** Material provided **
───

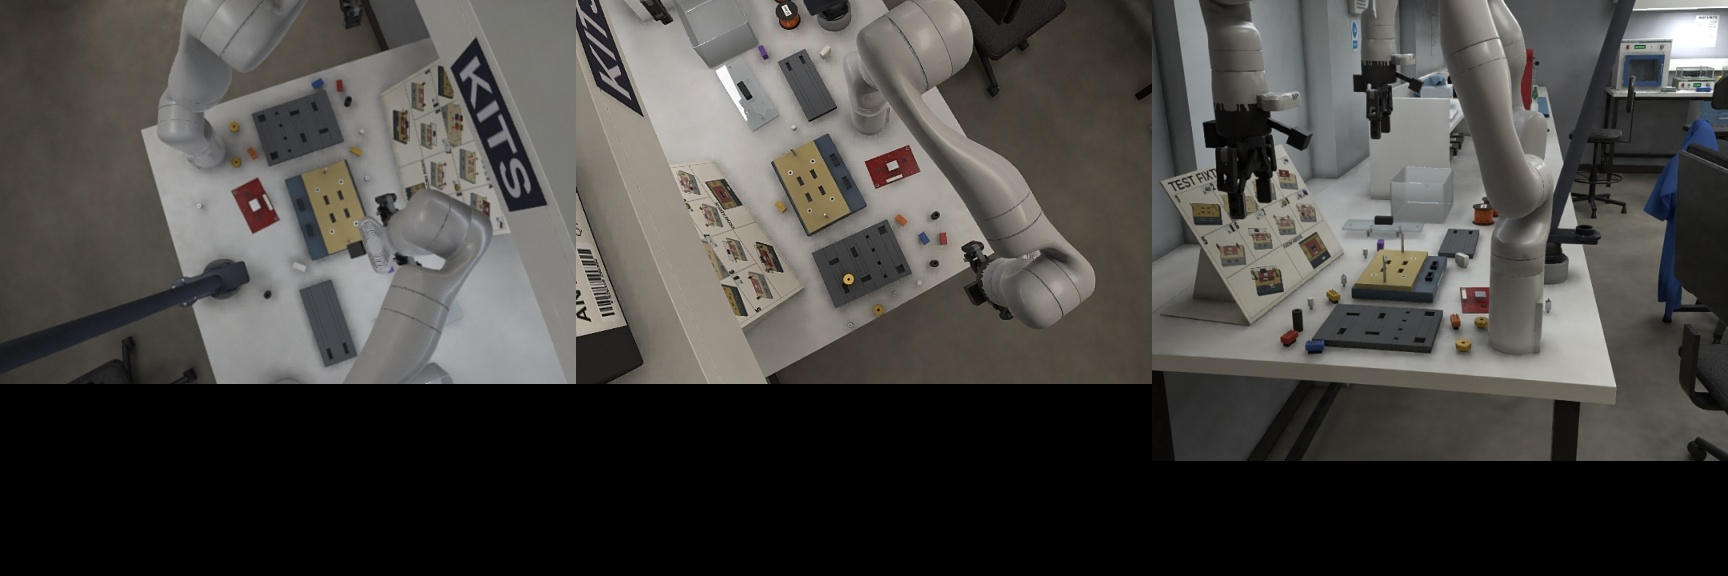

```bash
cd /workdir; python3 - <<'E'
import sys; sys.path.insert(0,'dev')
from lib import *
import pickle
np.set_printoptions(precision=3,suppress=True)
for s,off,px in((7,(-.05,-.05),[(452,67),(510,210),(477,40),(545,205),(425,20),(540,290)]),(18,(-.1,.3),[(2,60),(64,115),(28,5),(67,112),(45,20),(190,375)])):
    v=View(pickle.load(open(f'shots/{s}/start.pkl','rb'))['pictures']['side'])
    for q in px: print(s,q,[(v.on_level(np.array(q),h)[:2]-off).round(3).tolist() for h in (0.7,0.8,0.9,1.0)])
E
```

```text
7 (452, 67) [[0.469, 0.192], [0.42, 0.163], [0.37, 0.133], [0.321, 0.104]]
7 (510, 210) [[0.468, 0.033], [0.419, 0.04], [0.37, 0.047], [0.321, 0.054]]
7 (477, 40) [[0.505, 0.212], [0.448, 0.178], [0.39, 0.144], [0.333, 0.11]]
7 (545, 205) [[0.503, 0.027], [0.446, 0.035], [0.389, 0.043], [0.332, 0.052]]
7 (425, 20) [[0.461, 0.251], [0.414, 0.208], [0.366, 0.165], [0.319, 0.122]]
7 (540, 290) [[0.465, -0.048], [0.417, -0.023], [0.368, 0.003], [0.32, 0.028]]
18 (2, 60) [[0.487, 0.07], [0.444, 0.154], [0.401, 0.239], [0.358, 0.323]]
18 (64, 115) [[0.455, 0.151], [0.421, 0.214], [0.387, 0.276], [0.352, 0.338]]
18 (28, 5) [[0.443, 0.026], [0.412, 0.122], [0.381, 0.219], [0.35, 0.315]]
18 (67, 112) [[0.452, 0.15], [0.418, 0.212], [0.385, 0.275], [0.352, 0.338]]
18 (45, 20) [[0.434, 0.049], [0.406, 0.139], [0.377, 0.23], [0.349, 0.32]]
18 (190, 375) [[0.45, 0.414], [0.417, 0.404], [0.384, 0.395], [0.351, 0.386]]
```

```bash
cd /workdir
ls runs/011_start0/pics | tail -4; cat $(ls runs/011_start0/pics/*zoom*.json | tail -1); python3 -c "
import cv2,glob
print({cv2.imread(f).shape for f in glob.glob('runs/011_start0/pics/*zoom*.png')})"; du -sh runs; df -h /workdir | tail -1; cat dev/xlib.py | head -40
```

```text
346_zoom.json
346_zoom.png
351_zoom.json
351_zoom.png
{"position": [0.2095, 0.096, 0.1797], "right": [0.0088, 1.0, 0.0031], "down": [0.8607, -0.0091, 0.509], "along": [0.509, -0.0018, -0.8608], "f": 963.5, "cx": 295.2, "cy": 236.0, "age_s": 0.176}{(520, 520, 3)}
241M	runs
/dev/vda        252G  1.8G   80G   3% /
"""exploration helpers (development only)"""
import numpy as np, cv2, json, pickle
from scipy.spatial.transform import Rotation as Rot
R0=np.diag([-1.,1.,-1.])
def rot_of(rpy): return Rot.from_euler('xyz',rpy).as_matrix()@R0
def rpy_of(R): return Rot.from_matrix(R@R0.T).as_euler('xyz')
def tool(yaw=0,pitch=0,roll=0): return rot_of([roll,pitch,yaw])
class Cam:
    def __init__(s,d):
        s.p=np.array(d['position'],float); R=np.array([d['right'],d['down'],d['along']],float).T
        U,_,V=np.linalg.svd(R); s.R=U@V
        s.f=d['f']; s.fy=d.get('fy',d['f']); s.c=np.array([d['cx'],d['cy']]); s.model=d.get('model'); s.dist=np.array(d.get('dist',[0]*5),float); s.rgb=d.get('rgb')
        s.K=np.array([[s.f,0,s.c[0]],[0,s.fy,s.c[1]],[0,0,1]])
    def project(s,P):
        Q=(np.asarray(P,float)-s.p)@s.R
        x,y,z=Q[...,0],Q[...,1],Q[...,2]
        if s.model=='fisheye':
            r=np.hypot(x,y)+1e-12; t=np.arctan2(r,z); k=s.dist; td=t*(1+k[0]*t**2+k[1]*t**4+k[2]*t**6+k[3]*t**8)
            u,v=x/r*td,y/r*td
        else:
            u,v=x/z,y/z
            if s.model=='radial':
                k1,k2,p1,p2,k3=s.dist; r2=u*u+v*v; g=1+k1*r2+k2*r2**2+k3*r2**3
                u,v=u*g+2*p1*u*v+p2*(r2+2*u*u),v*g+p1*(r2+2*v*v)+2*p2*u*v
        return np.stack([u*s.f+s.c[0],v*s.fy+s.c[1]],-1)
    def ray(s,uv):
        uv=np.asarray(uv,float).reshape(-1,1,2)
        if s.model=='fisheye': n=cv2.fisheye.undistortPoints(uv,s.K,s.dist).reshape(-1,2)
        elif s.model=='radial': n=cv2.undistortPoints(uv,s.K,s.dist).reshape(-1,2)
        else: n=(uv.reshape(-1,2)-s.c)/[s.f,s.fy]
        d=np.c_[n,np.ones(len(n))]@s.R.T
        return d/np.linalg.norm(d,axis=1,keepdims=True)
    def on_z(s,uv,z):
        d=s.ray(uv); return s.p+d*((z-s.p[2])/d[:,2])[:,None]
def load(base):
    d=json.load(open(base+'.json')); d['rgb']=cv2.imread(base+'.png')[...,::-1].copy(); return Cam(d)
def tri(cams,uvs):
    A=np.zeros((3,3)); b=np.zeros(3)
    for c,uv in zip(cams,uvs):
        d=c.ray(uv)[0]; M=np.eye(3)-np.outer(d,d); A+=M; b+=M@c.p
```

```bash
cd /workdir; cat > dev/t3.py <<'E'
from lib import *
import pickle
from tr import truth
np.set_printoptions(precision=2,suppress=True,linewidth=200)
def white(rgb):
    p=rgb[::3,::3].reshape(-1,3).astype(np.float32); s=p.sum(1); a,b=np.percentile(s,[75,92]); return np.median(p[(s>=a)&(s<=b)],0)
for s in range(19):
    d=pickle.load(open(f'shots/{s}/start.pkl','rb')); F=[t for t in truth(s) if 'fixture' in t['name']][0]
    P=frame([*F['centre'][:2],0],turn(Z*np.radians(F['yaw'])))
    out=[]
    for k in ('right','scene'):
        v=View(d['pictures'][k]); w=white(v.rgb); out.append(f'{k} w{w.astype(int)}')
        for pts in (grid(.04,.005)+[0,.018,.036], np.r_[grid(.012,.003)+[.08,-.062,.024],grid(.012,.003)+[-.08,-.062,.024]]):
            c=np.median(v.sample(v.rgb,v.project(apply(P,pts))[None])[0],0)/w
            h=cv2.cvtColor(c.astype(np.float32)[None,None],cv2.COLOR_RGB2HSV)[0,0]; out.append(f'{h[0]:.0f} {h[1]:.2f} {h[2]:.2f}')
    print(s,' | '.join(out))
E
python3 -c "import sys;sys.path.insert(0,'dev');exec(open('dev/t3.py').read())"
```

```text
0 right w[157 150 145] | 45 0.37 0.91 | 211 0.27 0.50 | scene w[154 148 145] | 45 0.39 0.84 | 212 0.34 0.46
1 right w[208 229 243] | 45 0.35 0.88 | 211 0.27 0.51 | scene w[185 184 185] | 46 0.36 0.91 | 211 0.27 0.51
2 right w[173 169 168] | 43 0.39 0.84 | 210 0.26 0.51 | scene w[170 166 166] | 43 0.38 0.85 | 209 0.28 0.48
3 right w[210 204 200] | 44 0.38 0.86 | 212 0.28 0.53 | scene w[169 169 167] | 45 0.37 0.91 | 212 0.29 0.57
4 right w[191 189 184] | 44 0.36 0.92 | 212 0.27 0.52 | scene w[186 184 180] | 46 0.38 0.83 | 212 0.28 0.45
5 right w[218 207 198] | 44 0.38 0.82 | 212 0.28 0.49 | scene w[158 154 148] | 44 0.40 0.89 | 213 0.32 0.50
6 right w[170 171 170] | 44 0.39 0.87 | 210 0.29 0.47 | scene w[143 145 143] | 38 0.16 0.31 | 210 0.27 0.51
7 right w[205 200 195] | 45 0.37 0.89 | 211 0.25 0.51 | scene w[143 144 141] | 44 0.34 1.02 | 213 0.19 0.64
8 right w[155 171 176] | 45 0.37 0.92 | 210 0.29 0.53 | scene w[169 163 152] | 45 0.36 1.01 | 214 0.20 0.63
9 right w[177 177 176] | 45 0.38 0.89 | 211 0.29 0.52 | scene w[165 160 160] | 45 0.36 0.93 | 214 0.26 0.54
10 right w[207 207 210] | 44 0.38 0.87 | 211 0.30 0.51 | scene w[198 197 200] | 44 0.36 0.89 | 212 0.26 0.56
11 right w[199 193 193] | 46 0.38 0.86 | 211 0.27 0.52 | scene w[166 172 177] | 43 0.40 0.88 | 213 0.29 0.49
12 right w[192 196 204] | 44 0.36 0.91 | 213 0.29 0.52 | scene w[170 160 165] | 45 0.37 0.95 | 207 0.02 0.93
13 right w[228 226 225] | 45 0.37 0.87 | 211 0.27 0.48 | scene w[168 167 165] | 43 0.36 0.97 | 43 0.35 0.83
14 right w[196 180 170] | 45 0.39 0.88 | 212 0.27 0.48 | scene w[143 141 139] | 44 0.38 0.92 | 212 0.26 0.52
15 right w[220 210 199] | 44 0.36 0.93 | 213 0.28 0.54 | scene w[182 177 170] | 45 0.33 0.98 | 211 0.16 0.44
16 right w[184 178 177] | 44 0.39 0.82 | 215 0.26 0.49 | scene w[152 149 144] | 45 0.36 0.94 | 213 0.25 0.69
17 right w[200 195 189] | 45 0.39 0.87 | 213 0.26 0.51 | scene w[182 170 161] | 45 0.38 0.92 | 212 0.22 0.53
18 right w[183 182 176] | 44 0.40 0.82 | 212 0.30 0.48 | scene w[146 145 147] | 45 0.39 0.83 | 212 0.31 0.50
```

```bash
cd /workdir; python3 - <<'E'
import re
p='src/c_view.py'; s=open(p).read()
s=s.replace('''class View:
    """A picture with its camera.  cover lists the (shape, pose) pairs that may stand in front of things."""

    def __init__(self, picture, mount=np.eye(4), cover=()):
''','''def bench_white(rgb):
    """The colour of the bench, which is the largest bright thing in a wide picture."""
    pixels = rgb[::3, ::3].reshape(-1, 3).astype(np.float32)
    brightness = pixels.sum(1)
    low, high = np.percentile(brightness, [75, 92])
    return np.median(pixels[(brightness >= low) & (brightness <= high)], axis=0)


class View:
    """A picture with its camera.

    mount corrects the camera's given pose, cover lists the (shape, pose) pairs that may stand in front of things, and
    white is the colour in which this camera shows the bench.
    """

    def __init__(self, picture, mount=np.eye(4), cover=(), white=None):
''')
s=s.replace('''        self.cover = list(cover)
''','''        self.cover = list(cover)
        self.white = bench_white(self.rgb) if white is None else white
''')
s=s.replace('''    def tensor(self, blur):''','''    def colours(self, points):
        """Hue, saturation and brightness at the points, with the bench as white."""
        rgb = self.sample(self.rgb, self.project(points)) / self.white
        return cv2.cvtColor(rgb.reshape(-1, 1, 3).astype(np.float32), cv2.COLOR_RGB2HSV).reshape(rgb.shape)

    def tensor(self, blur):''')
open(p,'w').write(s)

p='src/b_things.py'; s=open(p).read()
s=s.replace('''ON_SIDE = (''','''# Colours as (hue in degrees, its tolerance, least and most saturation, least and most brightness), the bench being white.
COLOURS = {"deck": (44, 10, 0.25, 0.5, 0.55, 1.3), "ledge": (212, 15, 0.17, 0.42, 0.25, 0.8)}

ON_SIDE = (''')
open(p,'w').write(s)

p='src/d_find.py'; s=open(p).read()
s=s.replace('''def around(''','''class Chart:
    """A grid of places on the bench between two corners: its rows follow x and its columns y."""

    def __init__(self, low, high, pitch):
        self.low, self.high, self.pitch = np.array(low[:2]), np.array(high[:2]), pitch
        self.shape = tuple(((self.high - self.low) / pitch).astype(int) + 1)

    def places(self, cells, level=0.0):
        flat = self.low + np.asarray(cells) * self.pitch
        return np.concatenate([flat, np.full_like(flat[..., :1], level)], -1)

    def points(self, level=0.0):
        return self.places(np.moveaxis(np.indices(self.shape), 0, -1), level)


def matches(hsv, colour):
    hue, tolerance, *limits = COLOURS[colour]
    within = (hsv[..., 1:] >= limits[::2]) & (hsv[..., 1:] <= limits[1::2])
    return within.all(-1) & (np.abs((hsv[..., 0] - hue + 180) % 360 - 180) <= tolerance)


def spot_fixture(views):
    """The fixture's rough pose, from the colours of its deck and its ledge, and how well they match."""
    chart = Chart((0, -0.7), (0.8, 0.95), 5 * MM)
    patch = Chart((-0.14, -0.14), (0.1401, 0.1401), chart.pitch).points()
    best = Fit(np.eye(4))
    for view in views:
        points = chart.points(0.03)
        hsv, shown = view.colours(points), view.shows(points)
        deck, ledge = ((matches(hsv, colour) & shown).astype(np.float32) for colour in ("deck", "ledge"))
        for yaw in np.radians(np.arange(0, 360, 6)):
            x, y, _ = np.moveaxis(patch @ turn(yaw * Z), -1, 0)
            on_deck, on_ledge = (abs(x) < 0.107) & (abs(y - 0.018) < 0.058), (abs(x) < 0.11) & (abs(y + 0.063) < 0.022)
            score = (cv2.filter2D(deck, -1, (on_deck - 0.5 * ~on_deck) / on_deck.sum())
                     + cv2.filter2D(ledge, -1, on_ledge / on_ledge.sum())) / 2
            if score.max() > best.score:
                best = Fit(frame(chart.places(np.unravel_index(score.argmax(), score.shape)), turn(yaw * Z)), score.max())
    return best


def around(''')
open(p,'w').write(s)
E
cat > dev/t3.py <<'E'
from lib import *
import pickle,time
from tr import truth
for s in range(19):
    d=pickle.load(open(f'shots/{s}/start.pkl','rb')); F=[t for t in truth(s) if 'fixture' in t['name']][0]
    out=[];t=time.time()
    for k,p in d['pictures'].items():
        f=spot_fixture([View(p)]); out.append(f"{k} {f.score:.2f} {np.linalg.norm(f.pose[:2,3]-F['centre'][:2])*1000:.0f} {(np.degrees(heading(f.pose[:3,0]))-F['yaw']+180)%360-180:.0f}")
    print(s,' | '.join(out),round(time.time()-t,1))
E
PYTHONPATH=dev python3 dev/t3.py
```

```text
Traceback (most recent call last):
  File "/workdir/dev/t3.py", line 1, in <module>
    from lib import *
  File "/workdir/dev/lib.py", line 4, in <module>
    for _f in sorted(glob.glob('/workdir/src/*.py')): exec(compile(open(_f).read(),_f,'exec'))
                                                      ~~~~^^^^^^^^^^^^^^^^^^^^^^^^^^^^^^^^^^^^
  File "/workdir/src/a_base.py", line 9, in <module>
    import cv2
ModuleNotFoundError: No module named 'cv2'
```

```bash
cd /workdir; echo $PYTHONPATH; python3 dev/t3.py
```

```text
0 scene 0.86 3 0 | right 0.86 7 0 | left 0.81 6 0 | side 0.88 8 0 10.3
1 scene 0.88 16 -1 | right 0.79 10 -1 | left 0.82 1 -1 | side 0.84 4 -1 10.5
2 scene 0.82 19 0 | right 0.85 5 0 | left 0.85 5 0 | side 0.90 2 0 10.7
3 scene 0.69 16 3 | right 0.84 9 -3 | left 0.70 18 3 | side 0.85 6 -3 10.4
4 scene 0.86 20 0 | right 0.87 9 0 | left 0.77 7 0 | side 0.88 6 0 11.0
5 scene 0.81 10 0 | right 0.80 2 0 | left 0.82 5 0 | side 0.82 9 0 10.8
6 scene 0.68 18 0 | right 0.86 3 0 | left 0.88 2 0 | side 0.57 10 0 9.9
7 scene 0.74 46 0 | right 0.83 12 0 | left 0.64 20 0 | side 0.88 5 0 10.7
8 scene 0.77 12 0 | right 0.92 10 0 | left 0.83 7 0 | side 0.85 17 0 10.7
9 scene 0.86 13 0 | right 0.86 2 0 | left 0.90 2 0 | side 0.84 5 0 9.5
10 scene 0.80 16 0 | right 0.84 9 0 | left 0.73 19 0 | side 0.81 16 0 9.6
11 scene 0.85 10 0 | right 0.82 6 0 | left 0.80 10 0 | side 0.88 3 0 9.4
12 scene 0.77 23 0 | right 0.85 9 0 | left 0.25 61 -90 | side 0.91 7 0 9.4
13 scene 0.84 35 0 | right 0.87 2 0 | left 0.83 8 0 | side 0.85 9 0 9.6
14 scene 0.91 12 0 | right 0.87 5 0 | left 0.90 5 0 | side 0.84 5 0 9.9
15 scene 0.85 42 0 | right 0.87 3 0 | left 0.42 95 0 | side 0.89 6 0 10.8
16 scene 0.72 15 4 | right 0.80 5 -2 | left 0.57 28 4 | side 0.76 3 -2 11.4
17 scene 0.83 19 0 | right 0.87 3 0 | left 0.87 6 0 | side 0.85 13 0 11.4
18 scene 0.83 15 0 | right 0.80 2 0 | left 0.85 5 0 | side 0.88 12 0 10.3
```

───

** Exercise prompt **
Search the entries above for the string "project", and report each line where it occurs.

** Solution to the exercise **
    def project(s,P):
            c=np.median(v.sample(v.rgb,v.project(apply(P,pts))[None])[0],0)/w
        rgb = self.sample(self.rgb, self.project(points)) / self.white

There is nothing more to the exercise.